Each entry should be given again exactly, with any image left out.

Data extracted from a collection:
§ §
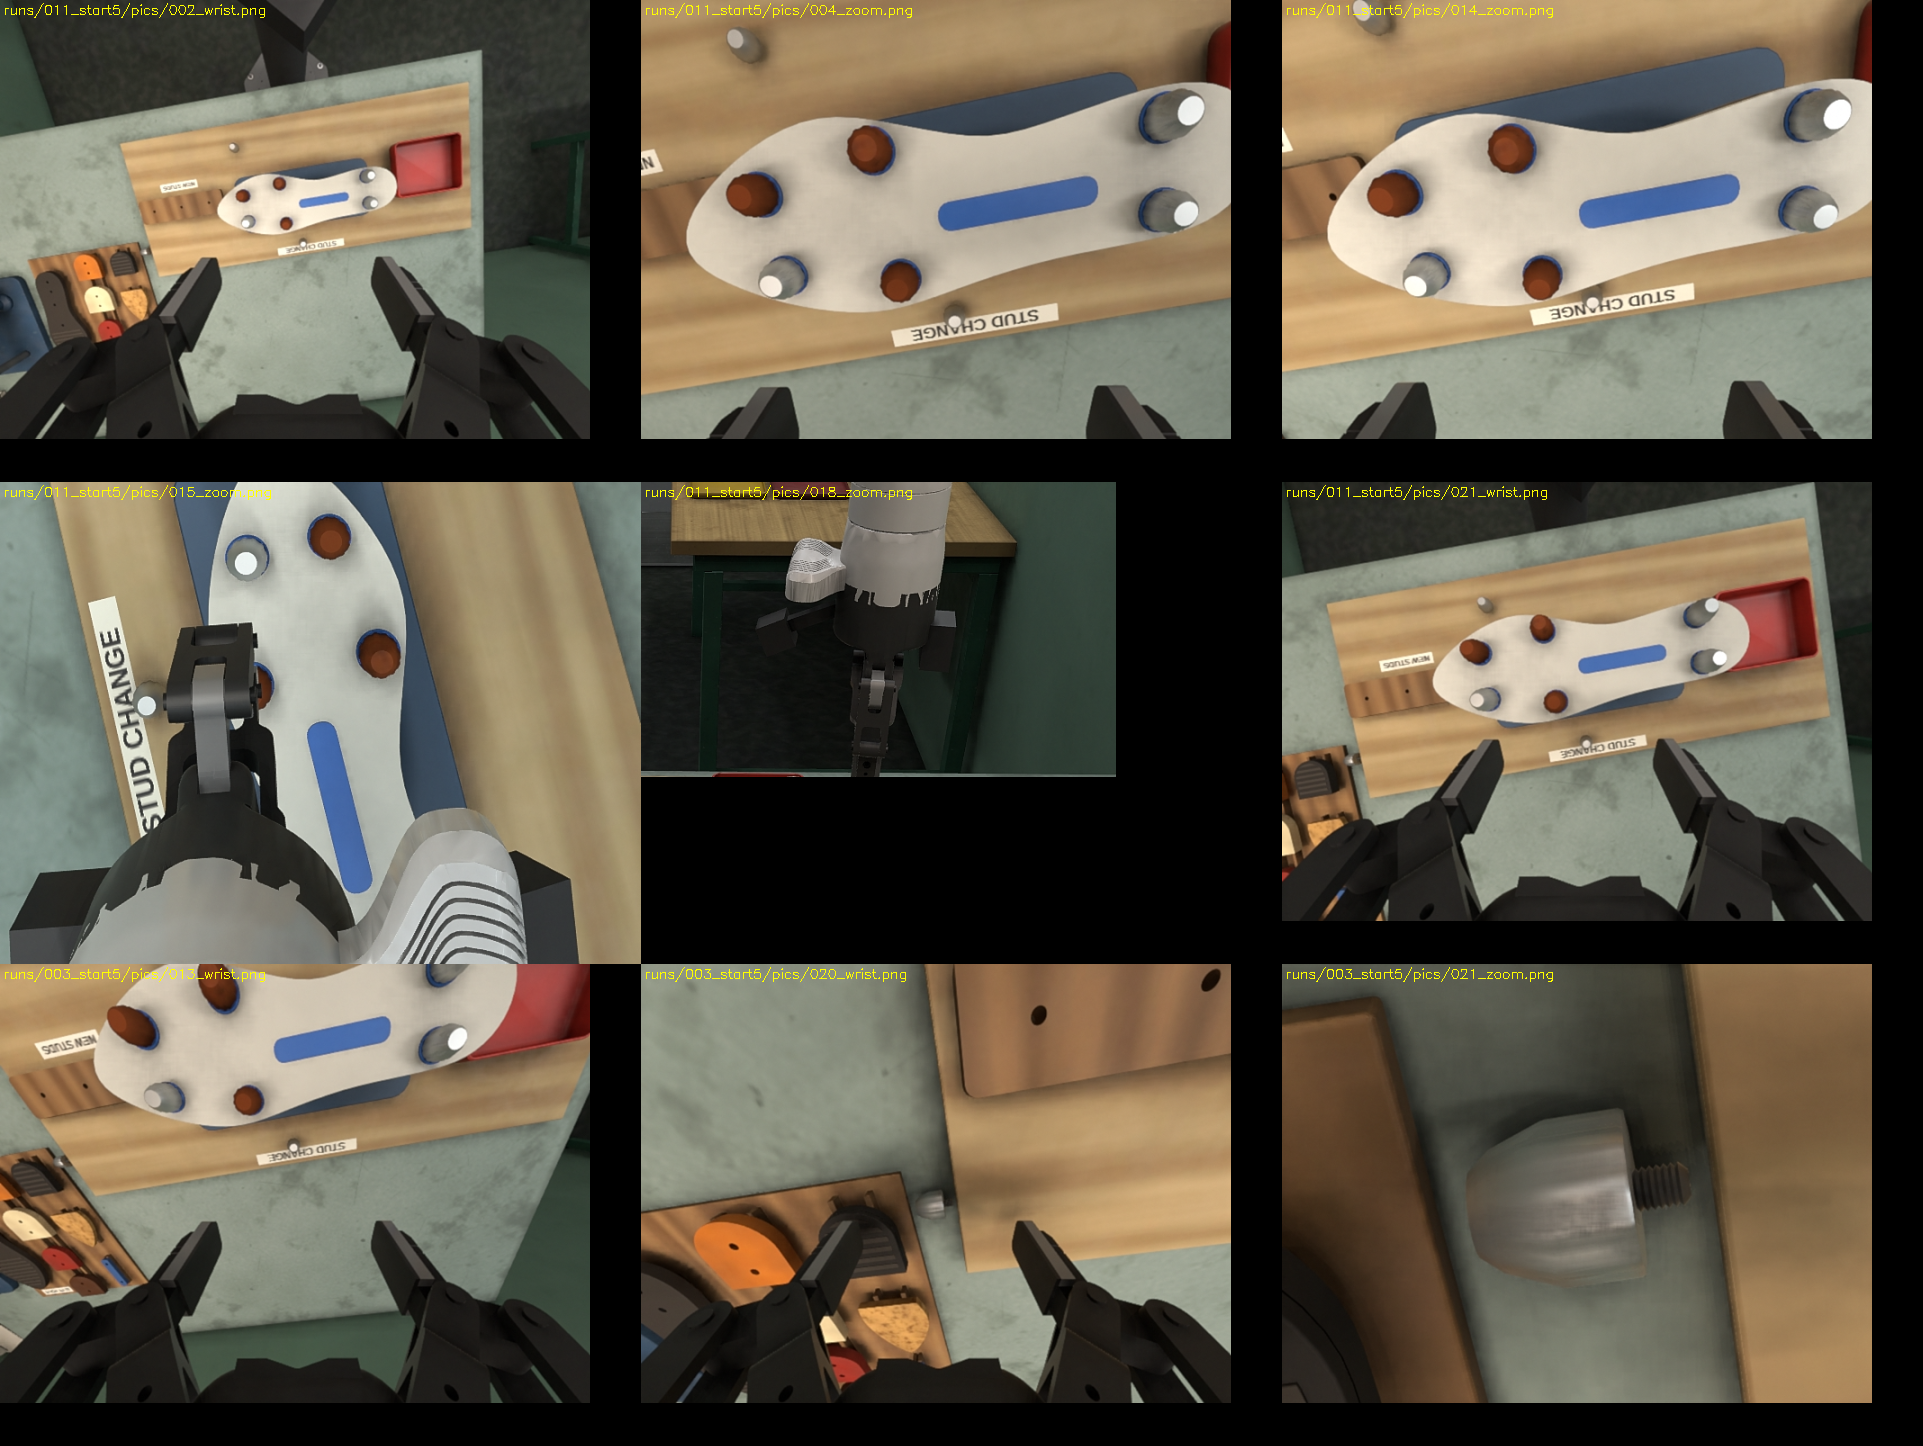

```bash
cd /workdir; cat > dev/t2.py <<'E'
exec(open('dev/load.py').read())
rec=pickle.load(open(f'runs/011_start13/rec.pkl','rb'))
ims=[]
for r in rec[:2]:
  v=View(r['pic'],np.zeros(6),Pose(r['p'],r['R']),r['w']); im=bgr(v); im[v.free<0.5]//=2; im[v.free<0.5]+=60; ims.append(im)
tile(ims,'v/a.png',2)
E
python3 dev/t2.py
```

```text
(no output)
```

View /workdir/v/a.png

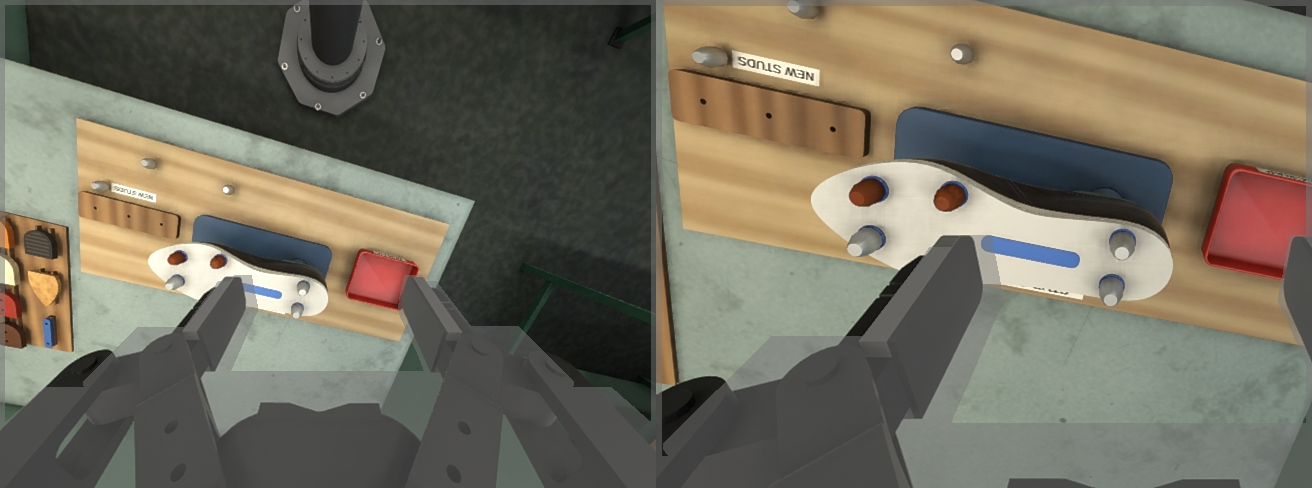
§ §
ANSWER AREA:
```bash
cd /workdir; cat > dev/t2.py <<'E'
exec(open('dev/load.py').read())
rec=pickle.load(open(f'runs/011_start13/rec.pkl','rb'))
ims=[]
for r in rec[:2]:
  v=View(r['pic'],np.zeros(6),Pose(r['p'],r['R']),r['w']); im=bgr(v); im[v.free<0.5]//=2; im[v.free<0.5]+=60; ims.append(im)
tile(ims,'v/a.png',2)
E
python3 dev/t2.py
```

```text
(no output)
```

View /workdir/v/a.png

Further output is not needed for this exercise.